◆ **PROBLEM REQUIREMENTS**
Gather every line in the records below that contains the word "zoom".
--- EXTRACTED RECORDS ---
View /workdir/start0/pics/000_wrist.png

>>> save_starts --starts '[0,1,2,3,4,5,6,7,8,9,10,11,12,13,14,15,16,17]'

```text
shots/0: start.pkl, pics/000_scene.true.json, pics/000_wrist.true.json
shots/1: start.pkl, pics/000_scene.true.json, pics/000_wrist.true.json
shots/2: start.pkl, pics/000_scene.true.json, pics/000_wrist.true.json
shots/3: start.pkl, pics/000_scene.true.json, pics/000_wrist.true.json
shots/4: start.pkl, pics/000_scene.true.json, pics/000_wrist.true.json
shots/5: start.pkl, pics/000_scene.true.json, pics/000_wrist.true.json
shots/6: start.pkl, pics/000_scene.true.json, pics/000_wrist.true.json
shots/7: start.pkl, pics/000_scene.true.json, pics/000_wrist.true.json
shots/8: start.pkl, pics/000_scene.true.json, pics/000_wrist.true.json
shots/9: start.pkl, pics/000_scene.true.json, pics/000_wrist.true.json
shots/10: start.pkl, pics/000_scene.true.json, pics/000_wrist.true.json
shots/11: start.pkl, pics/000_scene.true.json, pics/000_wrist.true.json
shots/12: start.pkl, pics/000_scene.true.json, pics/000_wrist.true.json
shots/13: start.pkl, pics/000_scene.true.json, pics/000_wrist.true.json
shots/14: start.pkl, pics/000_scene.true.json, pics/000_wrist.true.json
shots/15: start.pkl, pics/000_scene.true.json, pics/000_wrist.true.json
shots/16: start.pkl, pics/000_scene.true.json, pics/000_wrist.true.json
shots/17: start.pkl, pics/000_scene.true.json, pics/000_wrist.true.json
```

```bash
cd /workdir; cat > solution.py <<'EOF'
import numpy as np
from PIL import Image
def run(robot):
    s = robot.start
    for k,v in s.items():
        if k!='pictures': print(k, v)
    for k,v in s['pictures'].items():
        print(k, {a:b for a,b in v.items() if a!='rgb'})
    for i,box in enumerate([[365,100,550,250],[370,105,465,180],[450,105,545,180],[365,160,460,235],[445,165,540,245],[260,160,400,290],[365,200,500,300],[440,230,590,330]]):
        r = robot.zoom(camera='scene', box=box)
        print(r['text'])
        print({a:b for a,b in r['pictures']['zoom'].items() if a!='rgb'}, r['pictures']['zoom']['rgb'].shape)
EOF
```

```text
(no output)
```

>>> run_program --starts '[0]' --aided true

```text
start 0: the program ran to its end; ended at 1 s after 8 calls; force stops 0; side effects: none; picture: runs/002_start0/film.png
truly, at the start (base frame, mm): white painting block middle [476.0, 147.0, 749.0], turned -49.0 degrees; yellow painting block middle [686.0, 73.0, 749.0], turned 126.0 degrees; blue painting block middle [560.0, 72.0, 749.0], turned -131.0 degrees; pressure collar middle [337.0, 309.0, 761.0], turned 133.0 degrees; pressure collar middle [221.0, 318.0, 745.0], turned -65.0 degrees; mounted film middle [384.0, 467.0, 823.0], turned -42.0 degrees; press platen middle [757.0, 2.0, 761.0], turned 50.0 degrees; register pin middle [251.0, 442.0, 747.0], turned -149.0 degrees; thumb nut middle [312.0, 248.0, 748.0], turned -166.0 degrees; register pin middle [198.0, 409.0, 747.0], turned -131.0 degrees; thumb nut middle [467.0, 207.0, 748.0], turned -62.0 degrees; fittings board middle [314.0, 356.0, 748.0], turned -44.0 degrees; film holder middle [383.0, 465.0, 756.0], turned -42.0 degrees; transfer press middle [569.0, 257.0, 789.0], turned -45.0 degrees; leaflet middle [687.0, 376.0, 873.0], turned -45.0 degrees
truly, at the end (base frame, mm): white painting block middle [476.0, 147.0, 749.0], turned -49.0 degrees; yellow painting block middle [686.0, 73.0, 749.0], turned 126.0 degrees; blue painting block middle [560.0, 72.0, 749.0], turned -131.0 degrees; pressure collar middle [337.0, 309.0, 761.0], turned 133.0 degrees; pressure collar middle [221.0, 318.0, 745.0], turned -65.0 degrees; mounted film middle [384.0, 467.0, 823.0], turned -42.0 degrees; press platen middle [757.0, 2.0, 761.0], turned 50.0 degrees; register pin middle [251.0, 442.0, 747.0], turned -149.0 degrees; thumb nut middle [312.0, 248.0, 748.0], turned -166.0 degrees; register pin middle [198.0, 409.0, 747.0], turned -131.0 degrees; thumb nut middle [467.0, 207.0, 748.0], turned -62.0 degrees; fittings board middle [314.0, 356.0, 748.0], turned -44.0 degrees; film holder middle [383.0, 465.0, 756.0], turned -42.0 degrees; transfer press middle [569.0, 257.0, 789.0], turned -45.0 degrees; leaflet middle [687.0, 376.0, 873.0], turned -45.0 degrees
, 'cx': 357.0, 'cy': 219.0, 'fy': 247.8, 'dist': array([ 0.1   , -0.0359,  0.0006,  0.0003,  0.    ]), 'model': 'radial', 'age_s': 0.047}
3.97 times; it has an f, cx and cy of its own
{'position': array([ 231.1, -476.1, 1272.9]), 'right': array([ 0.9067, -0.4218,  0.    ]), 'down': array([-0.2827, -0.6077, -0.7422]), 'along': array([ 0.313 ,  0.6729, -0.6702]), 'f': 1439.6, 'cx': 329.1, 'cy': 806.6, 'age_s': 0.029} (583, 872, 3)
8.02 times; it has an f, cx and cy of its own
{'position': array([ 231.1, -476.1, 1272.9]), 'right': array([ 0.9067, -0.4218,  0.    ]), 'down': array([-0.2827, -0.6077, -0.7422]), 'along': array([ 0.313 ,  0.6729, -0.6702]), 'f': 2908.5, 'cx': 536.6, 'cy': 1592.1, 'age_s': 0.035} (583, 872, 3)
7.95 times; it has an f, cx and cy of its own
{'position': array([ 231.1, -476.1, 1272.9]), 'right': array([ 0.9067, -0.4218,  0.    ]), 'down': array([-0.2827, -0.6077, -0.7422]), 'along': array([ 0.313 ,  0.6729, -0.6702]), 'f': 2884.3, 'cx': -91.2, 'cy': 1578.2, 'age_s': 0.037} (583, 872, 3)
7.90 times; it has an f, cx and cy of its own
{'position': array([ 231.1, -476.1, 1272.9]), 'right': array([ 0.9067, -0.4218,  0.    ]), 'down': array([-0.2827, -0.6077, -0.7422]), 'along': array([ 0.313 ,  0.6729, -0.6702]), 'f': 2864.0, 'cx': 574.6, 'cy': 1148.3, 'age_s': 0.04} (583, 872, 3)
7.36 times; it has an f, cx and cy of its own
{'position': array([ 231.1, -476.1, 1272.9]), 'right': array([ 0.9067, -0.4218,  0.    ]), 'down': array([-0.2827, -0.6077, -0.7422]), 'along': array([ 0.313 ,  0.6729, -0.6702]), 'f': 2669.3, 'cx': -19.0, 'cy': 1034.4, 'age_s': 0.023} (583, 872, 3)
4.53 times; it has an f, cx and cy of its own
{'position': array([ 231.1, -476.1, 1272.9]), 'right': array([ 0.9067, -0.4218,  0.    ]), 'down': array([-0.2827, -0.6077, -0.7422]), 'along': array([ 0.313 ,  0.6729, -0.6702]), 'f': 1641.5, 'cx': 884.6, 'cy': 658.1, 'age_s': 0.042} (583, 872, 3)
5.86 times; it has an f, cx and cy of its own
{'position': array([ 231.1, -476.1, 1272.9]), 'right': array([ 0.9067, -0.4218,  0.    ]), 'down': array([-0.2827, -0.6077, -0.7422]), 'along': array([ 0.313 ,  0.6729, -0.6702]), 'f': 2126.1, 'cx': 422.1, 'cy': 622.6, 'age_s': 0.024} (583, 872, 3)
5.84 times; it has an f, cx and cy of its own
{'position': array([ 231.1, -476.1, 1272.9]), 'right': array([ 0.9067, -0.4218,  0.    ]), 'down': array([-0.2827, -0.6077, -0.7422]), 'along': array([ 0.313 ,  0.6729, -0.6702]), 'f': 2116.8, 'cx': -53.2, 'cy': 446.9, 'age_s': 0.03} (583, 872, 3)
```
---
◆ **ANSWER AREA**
        r = robot.zoom(camera='scene', box=box)
        print({a:b for a,b in r['pictures']['zoom'].items() if a!='rgb'}, r['pictures']['zoom']['rgb'].shape)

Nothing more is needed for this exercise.